Early televisions varied in their displayable area due to manufacturing tolerance problems as well as a process called blooming, where the image size increased slightly when a brighter overall picture was displayed. Because of this, TV producers could not be certain where the visible edges of the image would be. In order to cope with this, they defined three areas: [1]

  • Title safe: An area visible by all reasonably maintained sets, where text was certain not to be cut off.
  • Action safe: A larger area that represented where a "perfect" set would cut the image off.
  • Overscan: The full image area to the electronic edge of the signal.

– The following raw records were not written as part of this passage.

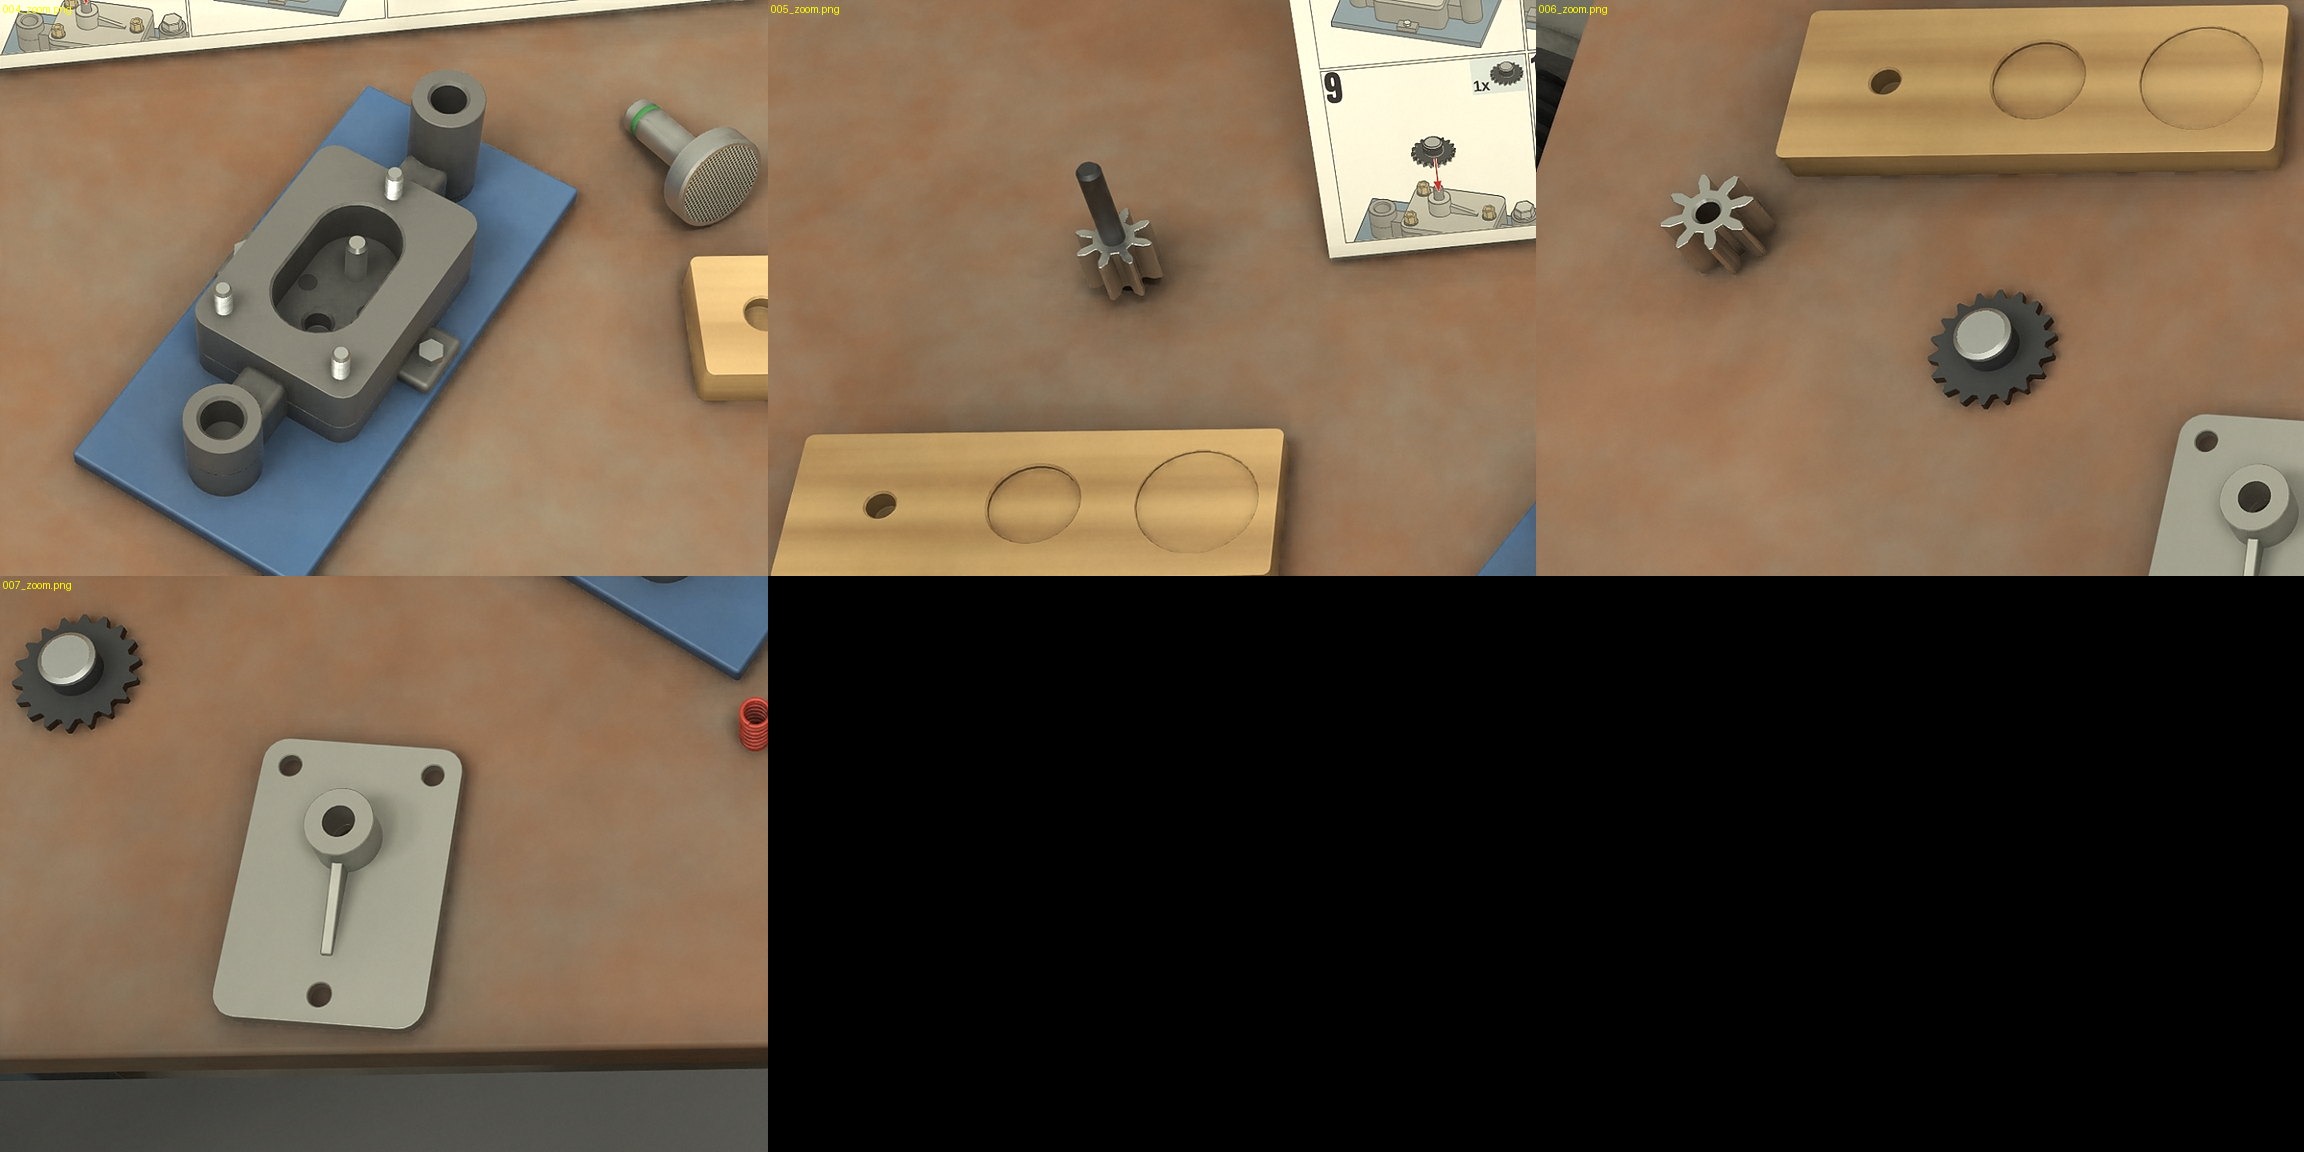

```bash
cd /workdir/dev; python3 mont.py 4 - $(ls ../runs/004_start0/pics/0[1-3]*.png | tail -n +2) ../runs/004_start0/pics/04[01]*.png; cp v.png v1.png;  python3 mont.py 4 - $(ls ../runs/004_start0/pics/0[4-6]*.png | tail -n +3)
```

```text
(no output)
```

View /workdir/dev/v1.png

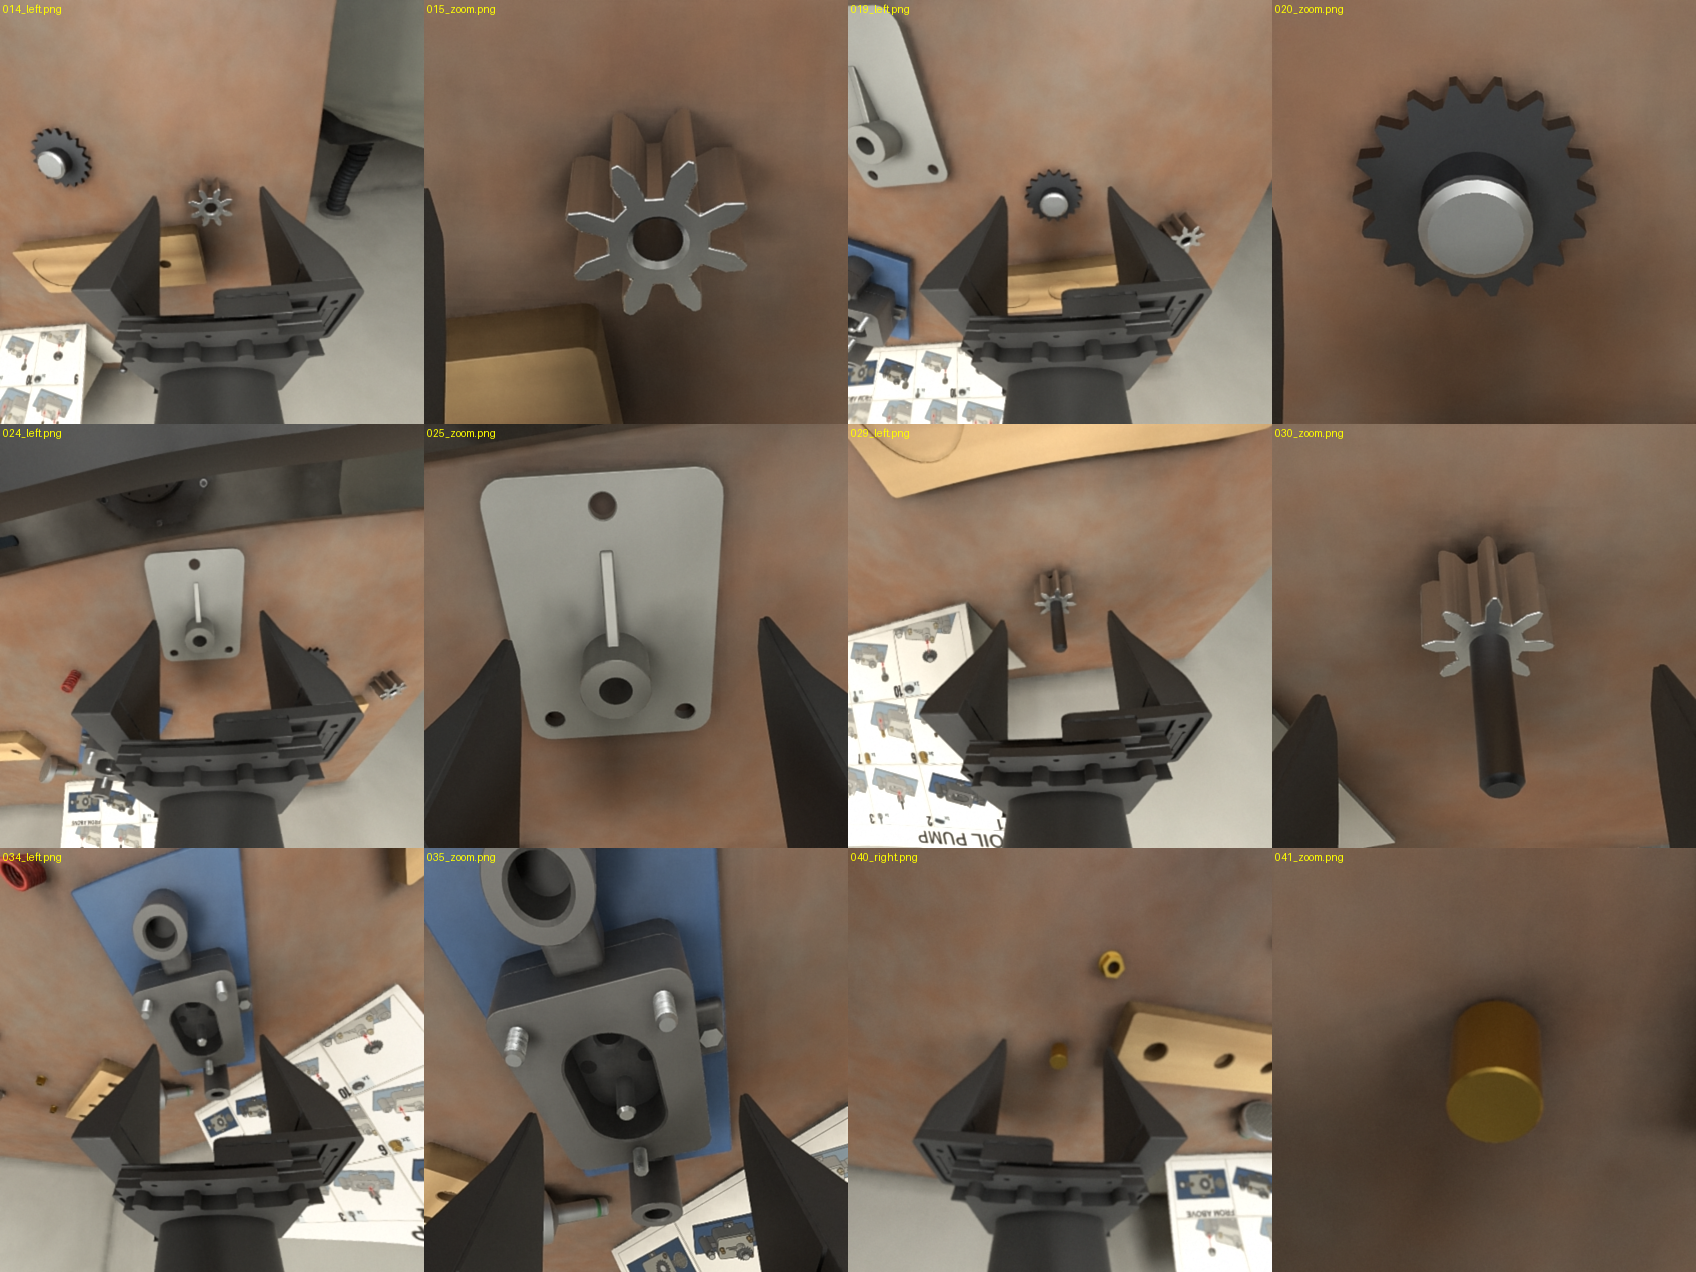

A significant number of people would still see some of the overscan area, so while nothing important to a scene could be placed there, it also had to be kept free of microphones, stage hands, and other distractions. Studio monitors and camera viewfinders can be set to show this area, so that producers and directors can make certain it is clear. When activated, this mode is called underscan. [2]

[edit] Modern sets

Today's TV sets can be based on newer fixed-pixel technologies like liquid crystal displays (LCDs), and those with CRTs have much less image drift with crystal-based timing, and so can have perfect image placement. Nevertheless, these sets when used for TV must overscan the image so that older programming will be framed as intended to be viewed. Even high-definition television (HDTV) sets overscan, although implementation of this is inconsistent. It is common to see HDTV sets crop out text and station logos on HDTV programming. In response to different picture ratios, some broadcasters crop, magnify, or stretch the original video, further distorting the image a HDTV set may receive.[3]

[edit] Overscan amounts

Main article: Overscan amounts

There is no hard technical specification for overscan amounts. Some say 5%, some say 10%, and the figure can be doubled for title safe, which needs more margin compared to action safe.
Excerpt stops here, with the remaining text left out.